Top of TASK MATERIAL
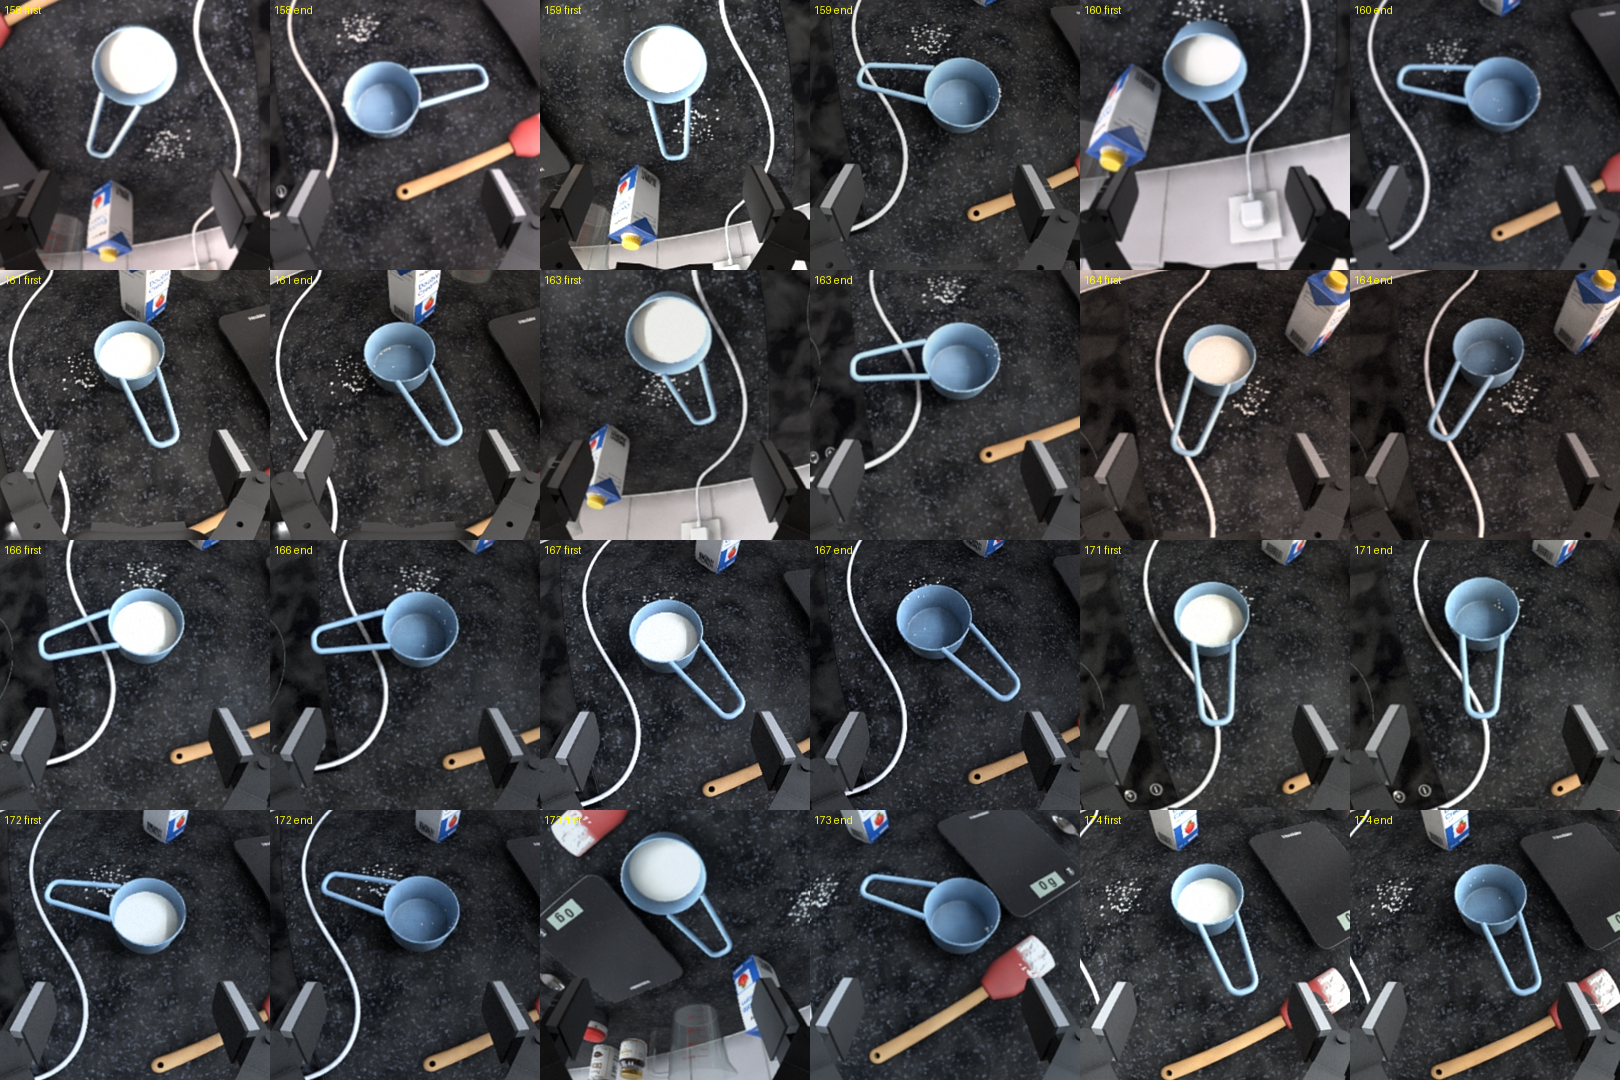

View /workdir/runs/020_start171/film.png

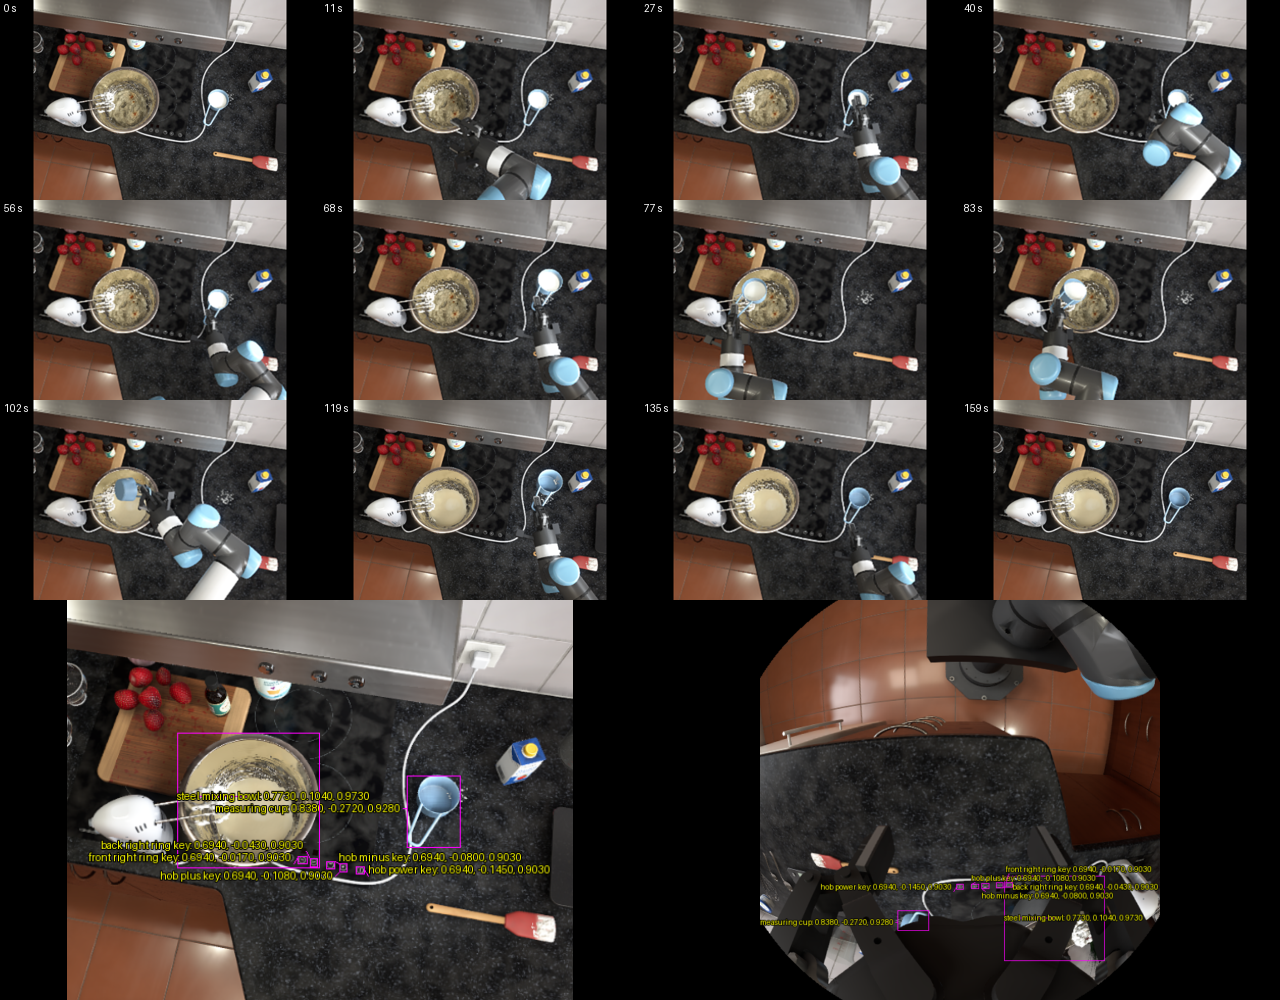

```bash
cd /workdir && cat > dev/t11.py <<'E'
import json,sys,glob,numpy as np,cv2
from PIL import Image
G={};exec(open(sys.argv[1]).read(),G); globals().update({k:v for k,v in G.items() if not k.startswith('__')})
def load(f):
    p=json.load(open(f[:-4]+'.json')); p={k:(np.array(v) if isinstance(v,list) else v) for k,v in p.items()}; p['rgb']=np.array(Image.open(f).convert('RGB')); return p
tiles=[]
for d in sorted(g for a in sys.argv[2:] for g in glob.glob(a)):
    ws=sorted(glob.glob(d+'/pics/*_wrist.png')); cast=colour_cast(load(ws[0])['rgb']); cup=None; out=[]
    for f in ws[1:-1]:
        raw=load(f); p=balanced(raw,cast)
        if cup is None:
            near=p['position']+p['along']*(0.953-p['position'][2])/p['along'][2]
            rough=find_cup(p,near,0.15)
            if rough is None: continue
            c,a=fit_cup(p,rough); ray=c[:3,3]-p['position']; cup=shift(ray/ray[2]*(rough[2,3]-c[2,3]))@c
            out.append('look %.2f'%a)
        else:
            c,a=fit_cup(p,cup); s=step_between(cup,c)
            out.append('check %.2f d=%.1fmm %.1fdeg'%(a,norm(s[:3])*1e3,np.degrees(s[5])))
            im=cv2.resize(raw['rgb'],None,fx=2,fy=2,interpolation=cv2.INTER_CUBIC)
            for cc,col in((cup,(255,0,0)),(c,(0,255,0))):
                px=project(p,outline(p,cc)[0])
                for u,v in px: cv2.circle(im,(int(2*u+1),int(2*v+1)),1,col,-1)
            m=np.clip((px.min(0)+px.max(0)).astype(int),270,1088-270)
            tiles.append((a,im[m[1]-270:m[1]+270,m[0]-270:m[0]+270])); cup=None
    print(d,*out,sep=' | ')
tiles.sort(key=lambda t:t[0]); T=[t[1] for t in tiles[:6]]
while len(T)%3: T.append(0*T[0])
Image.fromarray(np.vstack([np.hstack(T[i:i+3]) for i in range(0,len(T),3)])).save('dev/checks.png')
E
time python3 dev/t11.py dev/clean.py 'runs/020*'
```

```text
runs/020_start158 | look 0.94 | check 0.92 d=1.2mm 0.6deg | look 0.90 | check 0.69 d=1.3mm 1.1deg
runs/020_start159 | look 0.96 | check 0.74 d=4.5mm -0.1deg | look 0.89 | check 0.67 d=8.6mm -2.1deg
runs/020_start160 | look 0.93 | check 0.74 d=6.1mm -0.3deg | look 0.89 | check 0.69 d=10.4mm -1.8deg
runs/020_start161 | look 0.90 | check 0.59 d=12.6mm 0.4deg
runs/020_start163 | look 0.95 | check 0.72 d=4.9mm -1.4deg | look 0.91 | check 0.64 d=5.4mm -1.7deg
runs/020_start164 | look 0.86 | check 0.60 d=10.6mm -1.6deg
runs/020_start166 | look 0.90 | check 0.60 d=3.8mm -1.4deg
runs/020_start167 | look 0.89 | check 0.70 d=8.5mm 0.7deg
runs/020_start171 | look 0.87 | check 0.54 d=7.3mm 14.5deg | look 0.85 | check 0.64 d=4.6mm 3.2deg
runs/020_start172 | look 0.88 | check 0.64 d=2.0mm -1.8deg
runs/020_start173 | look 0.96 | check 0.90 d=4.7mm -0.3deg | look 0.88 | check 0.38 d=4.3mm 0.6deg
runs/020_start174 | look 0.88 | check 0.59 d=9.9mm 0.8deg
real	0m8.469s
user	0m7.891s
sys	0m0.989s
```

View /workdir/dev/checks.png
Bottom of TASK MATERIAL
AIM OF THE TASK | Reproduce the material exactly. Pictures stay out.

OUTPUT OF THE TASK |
View /workdir/runs/020_start171/film.png


```bash
cd /workdir && cat > dev/t11.py <<'E'
import json,sys,glob,numpy as np,cv2
from PIL import Image
G={};exec(open(sys.argv[1]).read(),G); globals().update({k:v for k,v in G.items() if not k.startswith('__')})
def load(f):
    p=json.load(open(f[:-4]+'.json')); p={k:(np.array(v) if isinstance(v,list) else v) for k,v in p.items()}; p['rgb']=np.array(Image.open(f).convert('RGB')); return p
tiles=[]
for d in sorted(g for a in sys.argv[2:] for g in glob.glob(a)):
    ws=sorted(glob.glob(d+'/pics/*_wrist.png')); cast=colour_cast(load(ws[0])['rgb']); cup=None; out=[]
    for f in ws[1:-1]:
        raw=load(f); p=balanced(raw,cast)
        if cup is None:
            near=p['position']+p['along']*(0.953-p['position'][2])/p['along'][2]
            rough=find_cup(p,near,0.15)
            if rough is None: continue
            c,a=fit_cup(p,rough); ray=c[:3,3]-p['position']; cup=shift(ray/ray[2]*(rough[2,3]-c[2,3]))@c
            out.append('look %.2f'%a)
        else:
            c,a=fit_cup(p,cup); s=step_between(cup,c)
            out.append('check %.2f d=%.1fmm %.1fdeg'%(a,norm(s[:3])*1e3,np.degrees(s[5])))
            im=cv2.resize(raw['rgb'],None,fx=2,fy=2,interpolation=cv2.INTER_CUBIC)
            for cc,col in((cup,(255,0,0)),(c,(0,255,0))):
                px=project(p,outline(p,cc)[0])
                for u,v in px: cv2.circle(im,(int(2*u+1),int(2*v+1)),1,col,-1)
            m=np.clip((px.min(0)+px.max(0)).astype(int),270,1088-270)
            tiles.append((a,im[m[1]-270:m[1]+270,m[0]-270:m[0]+270])); cup=None
    print(d,*out,sep=' | ')
tiles.sort(key=lambda t:t[0]); T=[t[1] for t in tiles[:6]]
while len(T)%3: T.append(0*T[0])
Image.fromarray(np.vstack([np.hstack(T[i:i+3]) for i in range(0,len(T),3)])).save('dev/checks.png')
E
time python3 dev/t11.py dev/clean.py 'runs/020*'
```

```text
runs/020_start158 | look 0.94 | check 0.92 d=1.2mm 0.6deg | look 0.90 | check 0.69 d=1.3mm 1.1deg
runs/020_start159 | look 0.96 | check 0.74 d=4.5mm -0.1deg | look 0.89 | check 0.67 d=8.6mm -2.1deg
runs/020_start160 | look 0.93 | check 0.74 d=6.1mm -0.3deg | look 0.89 | check 0.69 d=10.4mm -1.8deg
runs/020_start161 | look 0.90 | check 0.59 d=12.6mm 0.4deg
runs/020_start163 | look 0.95 | check 0.72 d=4.9mm -1.4deg | look 0.91 | check 0.64 d=5.4mm -1.7deg
runs/020_start164 | look 0.86 | check 0.60 d=10.6mm -1.6deg
runs/020_start166 | look 0.90 | check 0.60 d=3.8mm -1.4deg
runs/020_start167 | look 0.89 | check 0.70 d=8.5mm 0.7deg
runs/020_start171 | look 0.87 | check 0.54 d=7.3mm 14.5deg | look 0.85 | check 0.64 d=4.6mm 3.2deg
runs/020_start172 | look 0.88 | check 0.64 d=2.0mm -1.8deg
runs/020_start173 | look 0.96 | check 0.90 d=4.7mm -0.3deg | look 0.88 | check 0.38 d=4.3mm 0.6deg
runs/020_start174 | look 0.88 | check 0.59 d=9.9mm 0.8deg
real	0m8.469s
user	0m7.891s
sys	0m0.989s
```

View /workdir/dev/checks.png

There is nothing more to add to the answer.